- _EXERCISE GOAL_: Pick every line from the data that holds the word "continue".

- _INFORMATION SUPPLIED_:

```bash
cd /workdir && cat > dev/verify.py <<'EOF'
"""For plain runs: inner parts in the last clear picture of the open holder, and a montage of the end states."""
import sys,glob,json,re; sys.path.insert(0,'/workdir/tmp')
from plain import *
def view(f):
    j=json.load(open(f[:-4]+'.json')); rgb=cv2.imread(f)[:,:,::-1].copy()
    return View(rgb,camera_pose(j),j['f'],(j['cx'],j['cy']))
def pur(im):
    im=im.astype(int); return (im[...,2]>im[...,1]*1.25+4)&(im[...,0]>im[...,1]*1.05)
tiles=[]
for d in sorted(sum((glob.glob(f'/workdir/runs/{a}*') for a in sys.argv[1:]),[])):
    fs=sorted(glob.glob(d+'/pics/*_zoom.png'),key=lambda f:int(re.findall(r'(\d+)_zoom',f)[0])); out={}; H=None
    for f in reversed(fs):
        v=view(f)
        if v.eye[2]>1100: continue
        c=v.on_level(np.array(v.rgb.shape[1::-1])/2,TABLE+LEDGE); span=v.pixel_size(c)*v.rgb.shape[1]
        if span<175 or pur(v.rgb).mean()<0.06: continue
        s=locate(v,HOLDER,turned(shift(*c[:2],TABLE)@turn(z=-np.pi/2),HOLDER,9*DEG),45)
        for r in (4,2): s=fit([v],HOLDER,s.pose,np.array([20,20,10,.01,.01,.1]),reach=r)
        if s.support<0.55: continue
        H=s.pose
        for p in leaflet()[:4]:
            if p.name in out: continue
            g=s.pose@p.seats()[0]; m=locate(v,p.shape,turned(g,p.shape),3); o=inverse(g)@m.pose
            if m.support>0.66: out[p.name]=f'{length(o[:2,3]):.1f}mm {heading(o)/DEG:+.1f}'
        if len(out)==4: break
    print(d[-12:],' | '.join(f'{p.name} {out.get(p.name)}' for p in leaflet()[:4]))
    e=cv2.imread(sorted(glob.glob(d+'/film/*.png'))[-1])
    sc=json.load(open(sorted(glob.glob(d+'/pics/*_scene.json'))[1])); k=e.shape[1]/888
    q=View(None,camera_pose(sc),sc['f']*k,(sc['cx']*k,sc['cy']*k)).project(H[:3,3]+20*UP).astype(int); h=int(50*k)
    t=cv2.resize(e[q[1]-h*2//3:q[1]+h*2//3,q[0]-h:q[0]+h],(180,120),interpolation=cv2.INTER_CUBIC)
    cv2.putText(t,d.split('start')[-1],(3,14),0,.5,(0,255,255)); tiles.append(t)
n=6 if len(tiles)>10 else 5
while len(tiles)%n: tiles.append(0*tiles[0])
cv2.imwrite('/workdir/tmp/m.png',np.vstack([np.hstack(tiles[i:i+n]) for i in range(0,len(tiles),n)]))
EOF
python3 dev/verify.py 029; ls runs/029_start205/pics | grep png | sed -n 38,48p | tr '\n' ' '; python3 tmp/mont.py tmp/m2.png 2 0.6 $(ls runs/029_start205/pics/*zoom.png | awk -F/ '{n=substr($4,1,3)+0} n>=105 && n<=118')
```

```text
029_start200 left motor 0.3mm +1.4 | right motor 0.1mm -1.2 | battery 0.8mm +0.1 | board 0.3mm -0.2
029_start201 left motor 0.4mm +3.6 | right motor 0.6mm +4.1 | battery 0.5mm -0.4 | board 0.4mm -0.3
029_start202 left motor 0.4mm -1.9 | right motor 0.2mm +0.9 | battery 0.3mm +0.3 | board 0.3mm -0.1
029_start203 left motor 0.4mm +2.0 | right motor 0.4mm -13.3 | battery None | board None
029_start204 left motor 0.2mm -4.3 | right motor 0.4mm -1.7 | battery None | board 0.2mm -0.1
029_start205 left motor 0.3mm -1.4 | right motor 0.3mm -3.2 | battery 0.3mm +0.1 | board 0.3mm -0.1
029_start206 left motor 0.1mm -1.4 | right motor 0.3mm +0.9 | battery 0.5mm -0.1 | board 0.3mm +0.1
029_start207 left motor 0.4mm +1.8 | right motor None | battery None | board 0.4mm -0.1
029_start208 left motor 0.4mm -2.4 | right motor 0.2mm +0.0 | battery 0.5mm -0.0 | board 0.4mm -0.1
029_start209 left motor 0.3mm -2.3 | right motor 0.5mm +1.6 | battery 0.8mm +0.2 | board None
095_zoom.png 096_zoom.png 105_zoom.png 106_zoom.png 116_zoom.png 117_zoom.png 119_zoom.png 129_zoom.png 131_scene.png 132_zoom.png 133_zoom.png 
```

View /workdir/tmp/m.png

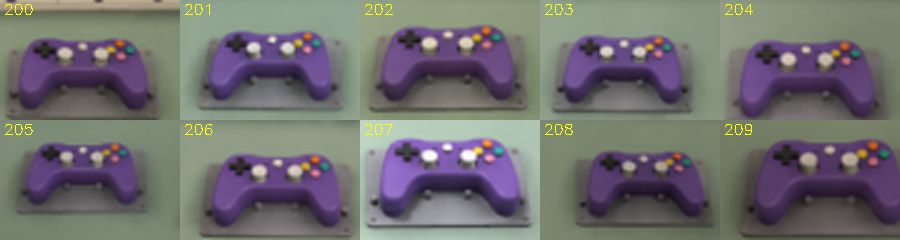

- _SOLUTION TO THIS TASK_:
        if v.eye[2]>1100: continue
        if span<175 or pur(v.rgb).mean()<0.06: continue
        if s.support<0.55: continue
            if p.name in out: continue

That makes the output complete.